Auditors disagree with the claim that the directors and audit committees make on Going concern, that is directors and audit committees believes that the going concern adjustment is a sign of that they are failing and the business may not be able to operate in the next 12 months and they believe that its just a forecast and may not be true. The auditors view on this is different and they totally disagree with how they were applying it as the standards necessitate taking several factors in to consideration when the audit is taking place, and those factors may result that the entity cannot carry its operation and cast the doubt the entity is no longer a going concern.

Previously auditors does not requires to be satisfied with the management plans nor to forecast whether the plans of Directors are going to be work and the company can carry its business with those plans, but now the auditors have to be satisfied with the management plans and need to go deep in to the areas where they have doubt, and should demand for a plan to overcome with the issues from the management and it should be feasible, but still the auditors can cast a doubt in this stage.

Recently in Singapore, “Auditors of Advanced Systems Automation (ASA) have found indications that the company many not be able to continue business, since the company incurred a net loss of $6.8 million and auditors believed that its survival is dependent on its restructuring plans and financial support from its shareholders. The reason for the auditors doubt the going concern of the ASA was the fact that ASA won’t be able to discharge its liabilities and realize its assets, as current liabilities of  ASA were in excess of its current assets by $25.7 million.(Today Paper 2010)

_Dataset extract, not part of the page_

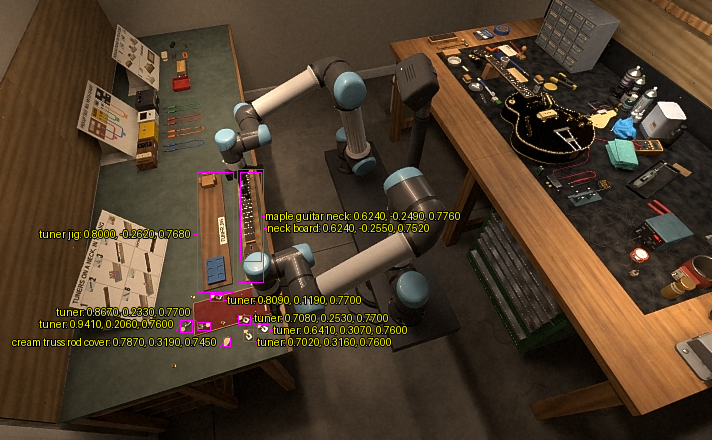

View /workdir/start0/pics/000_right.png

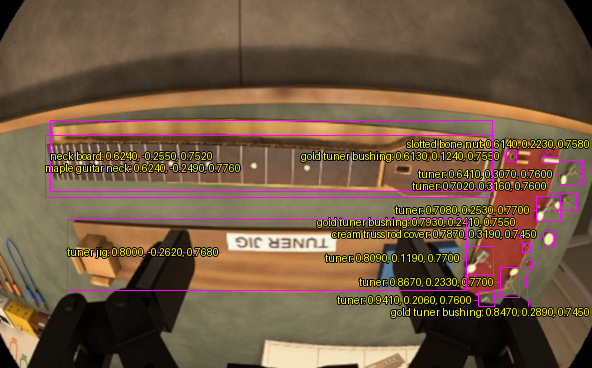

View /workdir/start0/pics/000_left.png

Though directors testify the entity will be able to continue business for the next 12 months, the auditor needs to analyze various signs that indicate otherwise. Auditors need to test if the business will indeed hold the ground for the next 12 months, procedures on how the  auditor test this has changed over time, now the auditor need to take a lot of factors in to consideration. There are several factors that can indicate that the business may not be a going concern, some of them are, adverse current ratio or trend, excess stocks, excessive debtors, overdrafts in excess of facilities granted, restriction on trading terms, long term loans becoming due with no arrangements for refinance, credit terms taken in excess of agreed terms.